Now read the full text and work out how the article is structured. It contains 8 different sections. As you read the article, click on tab A, B or C and complete the flow chart that outlines the text structure.
Reprinted with permission from BBC : http://www.bbc.co.uk/news/magazine-23902918
By William Kremer and Claudia Hammond BBC World Service 31st August, 2013
The psychologist Abraham Maslow's theory of human motivation is 70 years old but continues to have a strong influence on the world of business. What is it, and is it right?
There is a commonly reproduced symbol which many believe holds the secret to personal fulfilment and business success. It usually takes the form of a triangle, but variants in the shape of 3D pyramids and staircases are not uncommon. It regularly appears in university psychology modules, and may pop up in other degree courses too. On management training courses it's as inevitable as biscuits and role-playing.
In 1943, the US psychologist Abraham Maslow published a paper called A Theory of Human Motivation, in which he said that people had five sets of needs, which come in a particular order. As each level of needs is satisfied, the desire to fulfil the next set kicks in. First, we have the basic needs for bodily functioning - fulfilled by eating, drinking and going to the toilet. Maslow also included sexual needs in this group. Then there is the desire to be safe, and secure in the knowledge that those basic needs will be fulfilled in the future too. After that comes our need for love, friendship and company. At this stage, Maslow writes, the individual "may even forget that once, when he was hungry, he sneered at love". The next stage is all about social recognition, status and respect. And the final stage, represented in the graphic as the topmost tip of the triangle, Maslow labelled with the psychologists' term "self-actualisation". It's about fulfilment - doing the thing that you were put on the planet to do. "A musician must make music, an artist must paint, a poet must write, if he is to be ultimately happy," wrote Maslow. "What a man can be, he must be."
While there were no pyramids or triangles in the original paper, Maslow's hierarchy of needs is now usually illustrated with the symbol. And although the paper was written as pure psychology it has found its main application in management theory. Managers use Maslow's hierarchy to identify the needs of their staff and help them feel fulfilled, whether it's by giving them a pet project, a fancy job title or flexible working arrangements so they can pursue their interests outside the workplace.
In the second half of the 20th Century, bosses began to realise that employees' hopes, feelings and needs had an impact on performance. In 1960, Douglas McGregor published The Human Side of Enterprise, which contrasted traditional managerial styles with a people-centred approach inspired by Maslow. It became a best-seller.
Some managers began to move away from a purely "transactional" contract with a company's staff, in which they received money in exchange for doing a job, to a complex "relational" one, where a company offered opportunities for an individual to feel fulfilled, but expected more in return. Bill O'Brien, President and CEO of Hanover Insurance, put it well in an interview published in 1990. "Our traditional organisations are designed to provide for the first three of Maslow's hierarchy of human needs," he said. "Since these are now widely available to members of industrial society our organisations do not provide significantly unique opportunities to command the loyalty and commitment of our people."
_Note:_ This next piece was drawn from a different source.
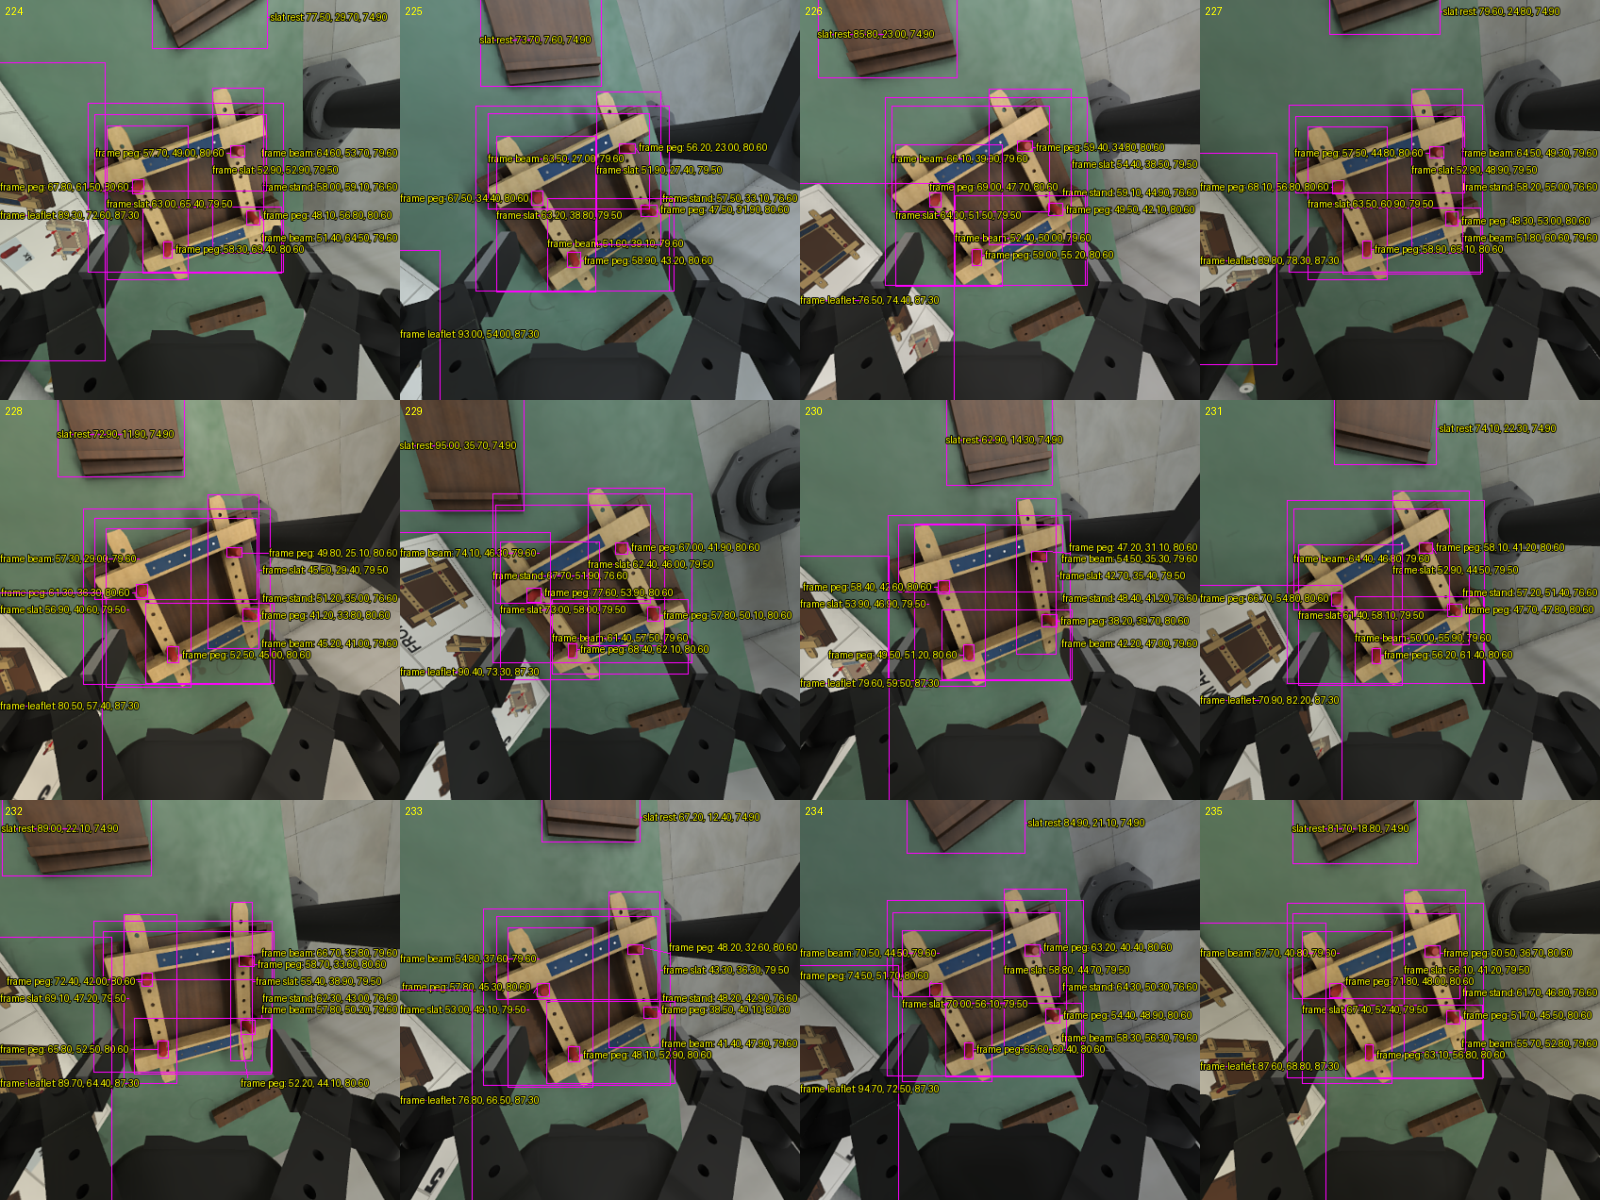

According to Douglas Kenrick at Arizona State University, the appeal of Maslow's hierarchy can be explained by the fact that it reflects a pattern of growth we observe in children. "I have a child who is six years old and I noticed that when he was an infant he couldn't care less about public opinion," Kenrick says. "In kindergarten he started to worry about making friends but he didn't really care about getting respect from those people. And now he's in the first grade and you can see he's beginning to think about his friends' opinions and what status they hold him in." Kenrick also thinks the longevity of the hierarchy of needs can be explained by the pyramid which came to represent it, and which "captures a complicated idea in a very simple way".
Maslow's theories have many supporters today, but critics point to dozens of counter-examples. What about the famished poet? Or the person who withdraws from society to become a hermit? Or the mountaineer who disregards safety in his determination to reach the summit? Muddying things slightly, Maslow said that for some people, needs may appear in a different order or be absent altogether. Moreover, people felt a mix of needs from different levels at any one time, but they varied in degree.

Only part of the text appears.